Sementara saya merindukan jalan dan sensasi tak terduga yang terus-menerus ditawarkannya, tidak ada keraguan jenis kehidupan tak terduga yang sama ada di rumah ini. Itu hanya sedikit lebih tenang. Tidak sekeras dan di wajah Anda. Tapi masih disini.

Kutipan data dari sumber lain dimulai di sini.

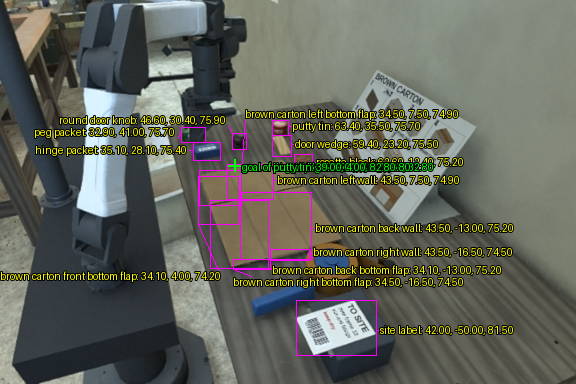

Bepergian telah mengajari saya ini: Hidup sederhana. Untuk memperlambat. Untuk bersikap baik. Untuk membawa sedikit kegembiraan dan penghiburan ke dalam kehidupan mereka yang sangat berjuang. Itu telah mengajarkan saya bahwa walaupun saya pikir saya menunda hidup ketika saya bepergian, atau ketika saya berhenti untuk merawat kakek-nenek saya, pada saat-saat inilah hidup memilih untuk menunjukkan dirinya dalam cahaya yang paling indah.
Suatu hari saya menemukan musik Kishi Bashi sementara saya mengambil istirahat dari yang lambat dan berlari cepat melalui Clearwater jalan-jalan belakang pohon-pohon palem dan rumah-rumah tua dari awal 1930-an. Itu membuat saya tersenyum, menangis, tertawa. Itu membangkitkan emosi rasa terima kasih, kegembiraan, ketakutan, kesedihan, sukacita, harapan. Terkadang kata-kata tidak bisa menjelaskan apa yang hanya bisa dirasakan oleh hati. Ini adalah jenis musik. Ini adalah kehidupan seorang musafir.